COVID can cause damage to the heart on a cellular level that can lead to lasting problems, including irregular heartbeats and heart failure.
What Is The Exact Link Between COVID And Heart Problems?
Researchers from Columbia University examined autopsied heart tissue from people who had COVID. As a result, they found that the infection damaged the way cells in the heart regulate levels of calcium. This is a mineral that plays an important role in how the organ contracts and pumps blood throughout the body. Moreover, this study also showed the same damage in mice with COVID.
When someone gets COVID, the immune system launches a hefty inflammatory response to fight off the virus. This new study found that inflammation disrupts how our bodies store calcium in the heart. During a COVID infection, inflammation causes such damage that appears to prop the channels open. Therefore, they let too much calcium leak from the cells of the heart. This flood of calcium can decrease heart function and even cause fatal arrhythmias, or irregular heartbeats.
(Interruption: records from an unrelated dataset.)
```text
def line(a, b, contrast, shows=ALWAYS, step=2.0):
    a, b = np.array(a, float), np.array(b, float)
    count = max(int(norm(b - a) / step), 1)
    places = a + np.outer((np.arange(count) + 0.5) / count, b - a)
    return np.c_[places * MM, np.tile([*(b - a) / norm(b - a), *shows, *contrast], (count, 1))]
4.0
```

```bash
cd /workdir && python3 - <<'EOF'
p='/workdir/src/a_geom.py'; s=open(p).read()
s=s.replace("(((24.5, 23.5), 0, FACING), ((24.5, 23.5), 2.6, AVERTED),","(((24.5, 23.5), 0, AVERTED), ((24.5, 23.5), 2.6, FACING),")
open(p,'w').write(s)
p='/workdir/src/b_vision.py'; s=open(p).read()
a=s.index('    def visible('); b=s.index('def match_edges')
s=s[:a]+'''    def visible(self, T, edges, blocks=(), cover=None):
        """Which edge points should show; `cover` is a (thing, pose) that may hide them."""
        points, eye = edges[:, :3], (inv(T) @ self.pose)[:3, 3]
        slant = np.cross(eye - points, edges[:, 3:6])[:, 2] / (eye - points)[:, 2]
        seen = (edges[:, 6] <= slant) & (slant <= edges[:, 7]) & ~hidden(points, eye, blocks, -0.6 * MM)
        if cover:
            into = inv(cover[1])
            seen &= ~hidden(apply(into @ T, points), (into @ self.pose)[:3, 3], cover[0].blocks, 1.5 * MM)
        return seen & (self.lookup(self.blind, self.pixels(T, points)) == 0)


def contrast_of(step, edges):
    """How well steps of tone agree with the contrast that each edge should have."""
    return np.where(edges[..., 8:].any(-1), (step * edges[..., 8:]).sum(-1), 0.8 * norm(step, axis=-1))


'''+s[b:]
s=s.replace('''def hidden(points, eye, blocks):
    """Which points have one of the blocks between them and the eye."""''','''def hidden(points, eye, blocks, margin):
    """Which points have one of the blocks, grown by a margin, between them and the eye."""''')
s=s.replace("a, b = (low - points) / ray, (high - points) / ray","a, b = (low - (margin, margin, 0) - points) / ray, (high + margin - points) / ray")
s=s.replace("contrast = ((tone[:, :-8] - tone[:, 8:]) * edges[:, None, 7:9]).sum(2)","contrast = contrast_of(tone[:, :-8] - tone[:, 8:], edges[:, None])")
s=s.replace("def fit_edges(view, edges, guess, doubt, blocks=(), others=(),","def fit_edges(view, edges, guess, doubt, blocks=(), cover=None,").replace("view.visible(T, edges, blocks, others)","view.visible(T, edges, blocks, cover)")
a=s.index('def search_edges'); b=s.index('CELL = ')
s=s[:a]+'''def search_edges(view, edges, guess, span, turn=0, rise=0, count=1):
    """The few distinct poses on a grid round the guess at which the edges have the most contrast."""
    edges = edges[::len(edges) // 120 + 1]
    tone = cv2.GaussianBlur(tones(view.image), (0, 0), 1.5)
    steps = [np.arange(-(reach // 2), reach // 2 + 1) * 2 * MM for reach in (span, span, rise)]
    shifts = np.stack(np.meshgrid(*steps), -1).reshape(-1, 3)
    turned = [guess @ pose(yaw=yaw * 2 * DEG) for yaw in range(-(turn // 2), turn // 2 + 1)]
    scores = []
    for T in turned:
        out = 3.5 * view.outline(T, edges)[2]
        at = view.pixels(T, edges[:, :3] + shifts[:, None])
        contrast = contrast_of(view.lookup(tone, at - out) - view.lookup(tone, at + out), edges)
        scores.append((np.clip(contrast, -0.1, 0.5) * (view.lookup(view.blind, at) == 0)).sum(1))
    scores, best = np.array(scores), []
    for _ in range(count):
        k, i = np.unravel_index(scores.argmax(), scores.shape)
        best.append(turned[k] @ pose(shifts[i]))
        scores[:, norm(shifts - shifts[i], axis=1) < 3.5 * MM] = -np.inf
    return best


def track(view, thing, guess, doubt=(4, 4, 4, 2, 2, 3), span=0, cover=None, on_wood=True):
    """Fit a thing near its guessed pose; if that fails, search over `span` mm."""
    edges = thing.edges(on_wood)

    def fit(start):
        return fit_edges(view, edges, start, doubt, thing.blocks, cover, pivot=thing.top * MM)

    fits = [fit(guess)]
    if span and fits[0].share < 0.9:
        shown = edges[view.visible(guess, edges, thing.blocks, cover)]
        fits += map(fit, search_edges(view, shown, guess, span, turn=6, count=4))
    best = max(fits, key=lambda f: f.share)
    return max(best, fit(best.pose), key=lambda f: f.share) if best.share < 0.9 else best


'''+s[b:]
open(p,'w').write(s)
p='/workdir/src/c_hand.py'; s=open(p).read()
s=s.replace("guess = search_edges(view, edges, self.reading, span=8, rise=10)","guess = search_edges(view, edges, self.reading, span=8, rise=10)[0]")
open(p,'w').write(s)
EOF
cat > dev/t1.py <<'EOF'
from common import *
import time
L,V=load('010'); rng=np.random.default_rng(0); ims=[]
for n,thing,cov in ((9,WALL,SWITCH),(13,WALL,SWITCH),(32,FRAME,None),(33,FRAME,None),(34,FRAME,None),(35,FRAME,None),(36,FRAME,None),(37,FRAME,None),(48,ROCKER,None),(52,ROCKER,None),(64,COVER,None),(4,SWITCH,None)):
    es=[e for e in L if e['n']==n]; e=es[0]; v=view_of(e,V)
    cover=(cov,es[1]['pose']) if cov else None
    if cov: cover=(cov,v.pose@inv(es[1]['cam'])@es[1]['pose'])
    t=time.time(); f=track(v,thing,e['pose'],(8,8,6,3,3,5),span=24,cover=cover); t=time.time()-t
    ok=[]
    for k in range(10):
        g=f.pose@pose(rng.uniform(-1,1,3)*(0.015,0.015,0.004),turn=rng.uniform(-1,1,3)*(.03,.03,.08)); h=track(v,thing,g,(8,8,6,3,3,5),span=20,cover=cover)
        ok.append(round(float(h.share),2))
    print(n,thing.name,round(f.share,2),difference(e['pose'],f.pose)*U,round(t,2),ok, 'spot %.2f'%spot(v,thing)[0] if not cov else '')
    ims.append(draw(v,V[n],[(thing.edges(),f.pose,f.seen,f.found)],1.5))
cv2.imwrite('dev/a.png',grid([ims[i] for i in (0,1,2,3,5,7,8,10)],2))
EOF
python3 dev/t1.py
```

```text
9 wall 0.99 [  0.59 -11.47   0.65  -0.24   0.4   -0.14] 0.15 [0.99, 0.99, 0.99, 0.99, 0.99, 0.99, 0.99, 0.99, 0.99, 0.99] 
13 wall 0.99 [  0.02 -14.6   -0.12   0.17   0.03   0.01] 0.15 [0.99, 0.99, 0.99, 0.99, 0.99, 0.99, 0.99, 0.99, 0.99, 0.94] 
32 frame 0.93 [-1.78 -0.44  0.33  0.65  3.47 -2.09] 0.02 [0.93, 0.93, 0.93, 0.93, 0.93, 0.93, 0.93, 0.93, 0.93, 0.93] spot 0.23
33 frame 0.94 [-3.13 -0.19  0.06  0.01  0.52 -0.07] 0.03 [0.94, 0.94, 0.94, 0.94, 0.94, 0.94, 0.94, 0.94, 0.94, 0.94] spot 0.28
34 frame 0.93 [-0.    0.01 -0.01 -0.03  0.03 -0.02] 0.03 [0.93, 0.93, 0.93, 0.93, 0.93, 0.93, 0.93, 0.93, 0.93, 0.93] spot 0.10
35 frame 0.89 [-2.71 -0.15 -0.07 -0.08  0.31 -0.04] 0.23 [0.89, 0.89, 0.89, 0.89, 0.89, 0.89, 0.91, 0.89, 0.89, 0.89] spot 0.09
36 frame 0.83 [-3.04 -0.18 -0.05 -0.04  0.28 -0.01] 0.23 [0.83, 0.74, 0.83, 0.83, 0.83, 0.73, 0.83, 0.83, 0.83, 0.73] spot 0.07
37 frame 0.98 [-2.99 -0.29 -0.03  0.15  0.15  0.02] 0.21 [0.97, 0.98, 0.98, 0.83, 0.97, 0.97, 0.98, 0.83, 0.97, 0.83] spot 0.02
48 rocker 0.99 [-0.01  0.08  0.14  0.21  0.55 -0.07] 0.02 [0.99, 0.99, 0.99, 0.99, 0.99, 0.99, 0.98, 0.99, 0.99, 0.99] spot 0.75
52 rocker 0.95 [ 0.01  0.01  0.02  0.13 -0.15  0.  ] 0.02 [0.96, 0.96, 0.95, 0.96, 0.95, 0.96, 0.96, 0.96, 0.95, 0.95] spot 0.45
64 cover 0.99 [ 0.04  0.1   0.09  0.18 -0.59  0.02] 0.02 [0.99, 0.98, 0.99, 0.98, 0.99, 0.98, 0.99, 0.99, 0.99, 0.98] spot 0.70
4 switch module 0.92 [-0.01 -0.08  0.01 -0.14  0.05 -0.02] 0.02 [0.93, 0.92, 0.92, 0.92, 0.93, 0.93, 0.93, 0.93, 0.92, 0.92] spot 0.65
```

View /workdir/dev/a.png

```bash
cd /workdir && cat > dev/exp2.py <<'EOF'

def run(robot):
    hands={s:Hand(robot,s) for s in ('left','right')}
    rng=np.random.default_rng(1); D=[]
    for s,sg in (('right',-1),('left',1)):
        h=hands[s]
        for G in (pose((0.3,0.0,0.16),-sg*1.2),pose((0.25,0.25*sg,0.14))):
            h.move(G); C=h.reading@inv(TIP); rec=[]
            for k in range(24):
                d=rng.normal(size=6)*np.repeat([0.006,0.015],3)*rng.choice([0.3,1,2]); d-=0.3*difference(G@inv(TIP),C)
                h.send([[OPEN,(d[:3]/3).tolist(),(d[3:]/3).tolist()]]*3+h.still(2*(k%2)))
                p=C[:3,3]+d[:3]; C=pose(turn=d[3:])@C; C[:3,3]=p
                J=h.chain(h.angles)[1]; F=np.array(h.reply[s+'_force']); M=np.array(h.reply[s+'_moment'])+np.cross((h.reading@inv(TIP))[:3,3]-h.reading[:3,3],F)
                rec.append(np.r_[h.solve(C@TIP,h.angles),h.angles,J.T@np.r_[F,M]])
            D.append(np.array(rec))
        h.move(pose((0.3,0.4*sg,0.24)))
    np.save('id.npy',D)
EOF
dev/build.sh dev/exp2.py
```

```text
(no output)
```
Many researchers have extensively addressed the effects of COVID on the heart. Nevertheless, this study focuses on the virus as the cause of these microscopic changes.
Coronavirus Can Also Cause Brain Damage
The journal Alzheimer’s and Dementia published a study indicating that they found same cellular damage to calcium ion channels in autopsied brain tissue from COVID patients. Dr. Andrew Marks is the professor at Columbia University who co-led this study and also the heart’s one. He argues that they have long seen these changes in people with Alzheimer’s disease, too.
Likewise, viral infections causing inflammation of the heart are not a new finding. “Before COVID came onto the scene, during the winter, when viral infections spiked, we saw more people presenting with pathologies like myocarditis,” said Dr. Siddharth Singh. He is the clinical director of the post-COVID-19 cardiology clinic at the Smidt Heart Institute.
According to him, the damage isn’t necessarily permanent. “Over time, symptoms like brain fog and palpitations do get better in some patients, so to an extent, this damage appears to be able to heal,”. However, researchers need to study patients longer to better understand which factors allow this to happen.